U.S. sought Russia’s help to free journalist Austin Tice in Trump’s first term, ex-envoy says

Washington — U.S. officials sought help from Russia during President Trump’s first term to secure the release of journalist Austin Tice after intelligence indicated that the Marine veteran was likely still alive but numerous leads and a hefty reward hadn’t helped locate him.

Robert O’Brien, who was a hostage negotiator for the administration at the time and later became Mr. Trump’s national security adviser, asked Nikolai Patrushev, the Russian national security adviser, if Russia could use its pull with then-Syrian leader Bashar al-Assad to free Tice. 

“The Russians had long been one of Assad’s patrons, and in fact the dictator substantially owed the survival of his regime to Russian military intervention in the civil war in 2015,” O’Brien wrote in a new book, which includes previously unreported details on multiple attempts to track down Tice. 

Patrushev agreed, O’Brien wrote. But “even Assad’s allies ran into a brick wall,” according to an advance copy of the book that has been circulating inside the Trump administration in digital form and was obtained by CBS News.

Tice, a freelance journalist, disappeared in August 2012 while reporting on the Syrian civil war. Weeks later, a short video appeared online that showed a distressed Tice blindfolded with his apparent captors. It was the last time he was seen.

Kash Patel, actor Sean Penn, the Vatican, the king of Jordan, Czech officials, various Gulf states and a Lebanese businessman who claimed he’d met with Tice in person also tried to chase potential leads or backchannel with the murderous Assad regime, with whom the U.S. did not have official diplomatic ties, O’Brien said.

In the fall of 2020, O’Brien sent two U.S. officials to Syria to meet with the country’s head of intelligence: Patel, then the National Security Council’s senior director for counterterrorism, and Roger Carstens, O’Brien’s successor as special presidential envoy for hostage affairs.

“There was no unanimity within the Trump Administration on the wisdom of this tactic,” O’Brien wrote. 

Then-Secretary of State Mike Pompeo had a strong concern about the risk that the American officials would be kidnapped, and also wanted to maintain a hard line on Assad through diplomatic and economic sanctions, O’Brien wrote.
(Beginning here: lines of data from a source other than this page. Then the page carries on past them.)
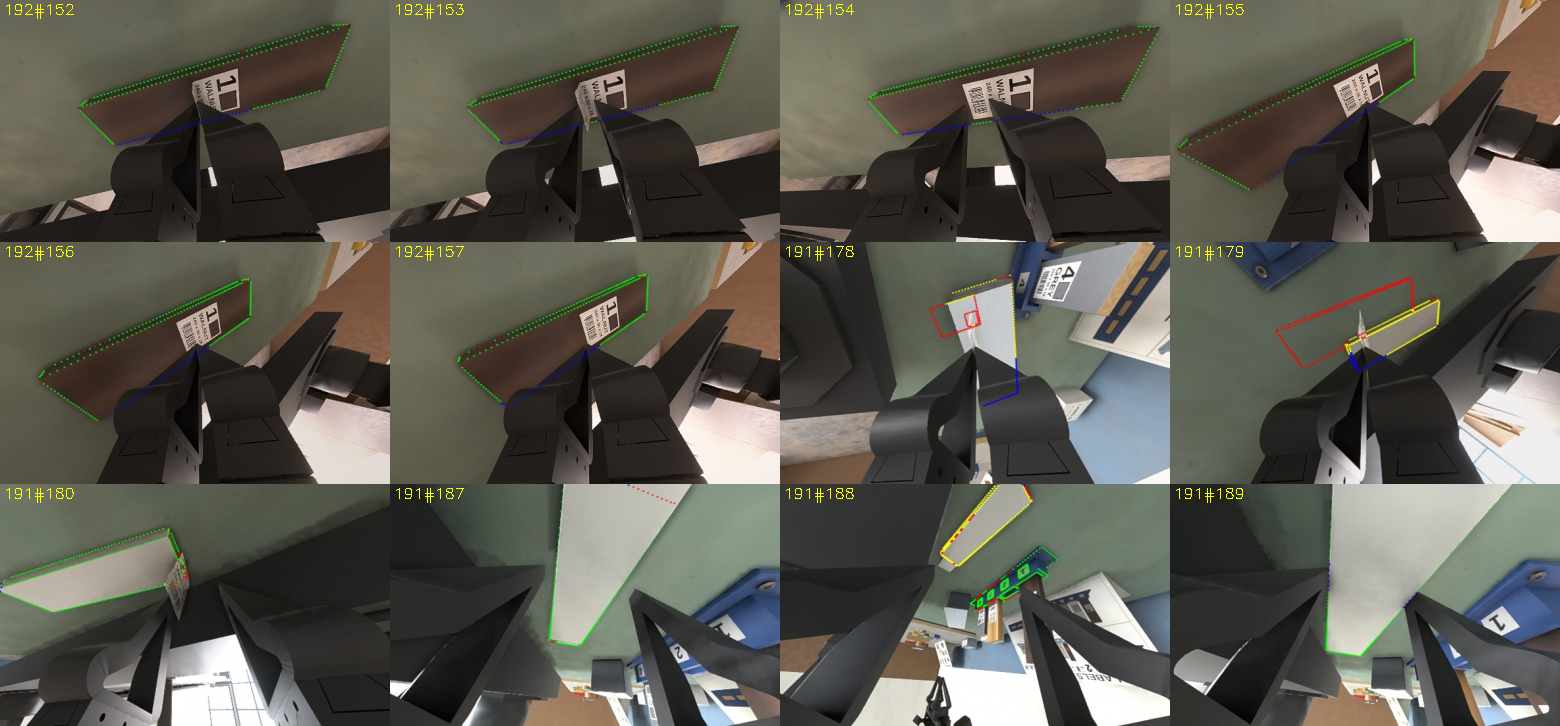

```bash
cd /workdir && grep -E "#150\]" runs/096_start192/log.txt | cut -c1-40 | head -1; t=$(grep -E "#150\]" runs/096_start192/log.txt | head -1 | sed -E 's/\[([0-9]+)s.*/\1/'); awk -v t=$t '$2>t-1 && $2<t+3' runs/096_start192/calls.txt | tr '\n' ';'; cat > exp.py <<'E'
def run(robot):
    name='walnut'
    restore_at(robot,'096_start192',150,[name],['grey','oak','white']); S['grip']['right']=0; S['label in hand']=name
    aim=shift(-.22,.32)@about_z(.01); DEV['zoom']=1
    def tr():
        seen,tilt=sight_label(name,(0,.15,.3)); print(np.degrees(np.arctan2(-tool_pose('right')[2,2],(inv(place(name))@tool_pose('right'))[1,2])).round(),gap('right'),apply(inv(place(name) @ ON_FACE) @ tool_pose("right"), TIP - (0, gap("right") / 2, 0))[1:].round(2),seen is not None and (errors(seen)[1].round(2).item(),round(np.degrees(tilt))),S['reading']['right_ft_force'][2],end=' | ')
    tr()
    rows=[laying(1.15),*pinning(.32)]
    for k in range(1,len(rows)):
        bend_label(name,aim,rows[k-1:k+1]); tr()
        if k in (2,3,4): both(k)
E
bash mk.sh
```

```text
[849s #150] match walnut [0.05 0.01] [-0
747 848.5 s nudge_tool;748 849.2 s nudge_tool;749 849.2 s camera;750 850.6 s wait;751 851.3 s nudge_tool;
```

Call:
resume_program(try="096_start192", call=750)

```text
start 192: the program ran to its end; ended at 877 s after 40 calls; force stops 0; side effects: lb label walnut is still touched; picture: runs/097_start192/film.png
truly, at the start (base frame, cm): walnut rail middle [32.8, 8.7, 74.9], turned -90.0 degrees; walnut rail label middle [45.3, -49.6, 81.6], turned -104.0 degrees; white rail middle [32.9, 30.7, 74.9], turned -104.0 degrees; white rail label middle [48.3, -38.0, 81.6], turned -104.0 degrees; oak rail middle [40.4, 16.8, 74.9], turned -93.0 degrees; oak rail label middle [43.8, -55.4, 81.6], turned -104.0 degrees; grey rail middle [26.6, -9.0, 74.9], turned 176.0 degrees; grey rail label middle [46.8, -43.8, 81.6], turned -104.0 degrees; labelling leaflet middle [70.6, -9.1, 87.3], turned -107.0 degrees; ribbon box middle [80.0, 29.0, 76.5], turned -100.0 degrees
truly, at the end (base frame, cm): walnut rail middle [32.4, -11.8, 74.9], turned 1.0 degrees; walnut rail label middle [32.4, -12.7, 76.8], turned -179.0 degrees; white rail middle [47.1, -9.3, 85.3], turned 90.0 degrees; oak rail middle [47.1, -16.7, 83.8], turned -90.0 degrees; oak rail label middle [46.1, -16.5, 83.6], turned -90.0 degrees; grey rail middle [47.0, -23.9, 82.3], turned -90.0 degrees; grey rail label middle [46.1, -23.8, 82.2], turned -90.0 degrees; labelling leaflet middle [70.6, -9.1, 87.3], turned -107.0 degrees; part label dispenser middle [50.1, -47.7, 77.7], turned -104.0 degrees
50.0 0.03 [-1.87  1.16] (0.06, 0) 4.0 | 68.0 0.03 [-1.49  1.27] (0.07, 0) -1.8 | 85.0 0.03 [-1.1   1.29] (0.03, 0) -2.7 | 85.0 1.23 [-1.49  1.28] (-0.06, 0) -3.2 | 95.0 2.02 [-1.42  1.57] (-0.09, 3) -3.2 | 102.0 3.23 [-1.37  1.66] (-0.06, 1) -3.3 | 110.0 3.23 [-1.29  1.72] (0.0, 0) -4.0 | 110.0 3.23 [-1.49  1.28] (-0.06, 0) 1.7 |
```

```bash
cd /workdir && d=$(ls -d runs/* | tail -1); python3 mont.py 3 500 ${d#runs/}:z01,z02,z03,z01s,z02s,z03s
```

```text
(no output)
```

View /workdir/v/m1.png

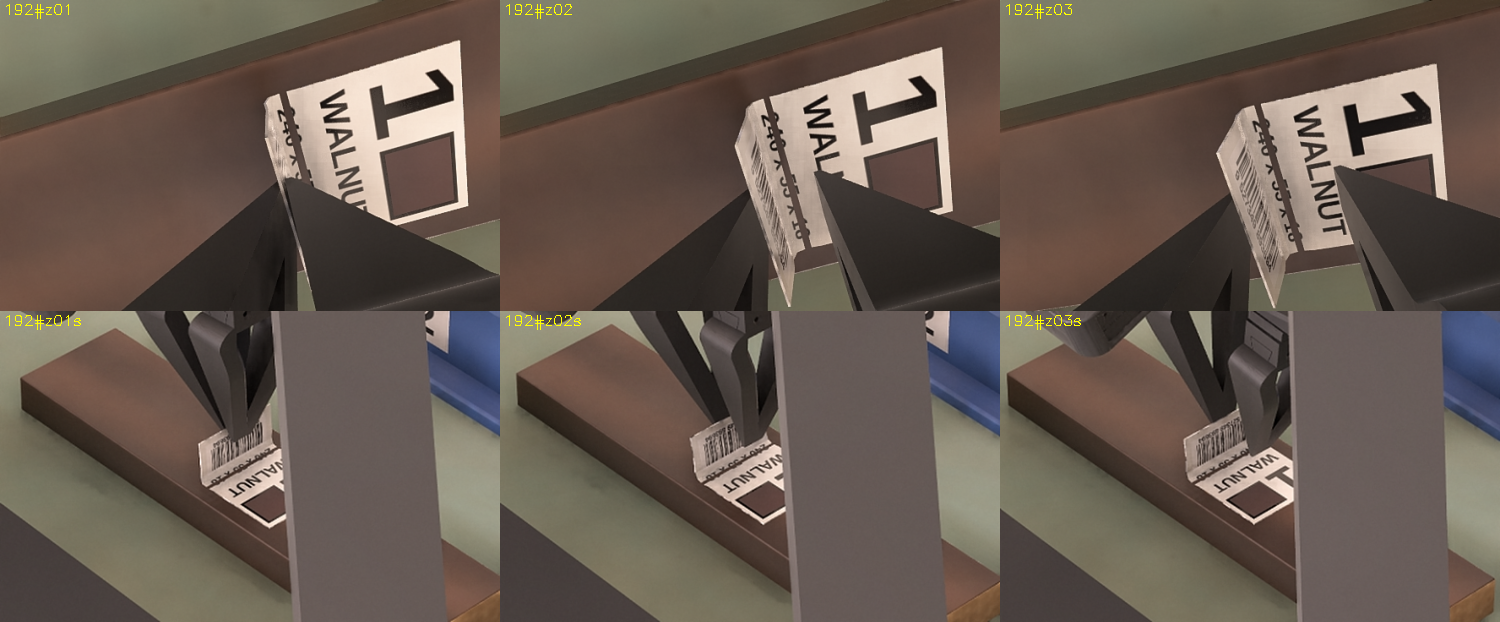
Pompeo arranged with U.S. Central Command to have armed drones and overhead satellites moved into place to monitor and protect Patel and Carstens while they were in Damascus to meet with Ali Mamlouk, the intelligence chief.

It was a risky overland drive from Beirut to Damascus, but “again, despite their best efforts, Kash and Roger could not procure Austin’s release.” 

Penn, who used his Hollywood celebrity status to aid wrongfully detained Americans, called O’Brien in 2019 to tell him about an encounter he’d had at a fundraiser in Los Angeles. Penn said a Lebanese businessman with contacts with the Assad regime claimed that he had just seen Tice in Syria at a meeting orchestrated by the regime to signal the kidnapped reporter was very much alive.

O’Brien met with Penn and the businessman, Elias Kwaham, to strategize how the pair could act as intermediaries with the regime. “But the hoped-for connections never materialized,” O’Brien wrote. 

Although Jordan didn’t have good relations with the Assad regime, O’Brien theorized that one of the Syrian refugees the country hosted might know something about Tice.

He caught up with Jordan’s king, Abdullah II, at a counterterrorism conference in Napa Valley, California. The king was “gracious, knowledgeable about the Tice case, and receptive of some additional case details. He promised to task his security services to look for new leads, although he expressed concern that we had not received proof of life for several years,” O’Brien wrote. 

The Vatican, which has one of the world’s most expansive diplomatic footprints, including inside Syria, hosted a dinner where O’Brien connected with a prominent Lebanese businessman who had grown up with Assad.

“He eventually reached out to Assad, who told him that if the Americans wanted Tice back,” O’Brien wrote, “they shouldn’t go about it in such a secretive way.”

The CIA changed its assessment of Tice’s case in 2024 to indicate, with low confidence, that he was likely dead.

O’Brien said the first Trump administration recovered 55 Americans from 24 countries without concessions. More than 80 have been recovered so far during the president’s second term.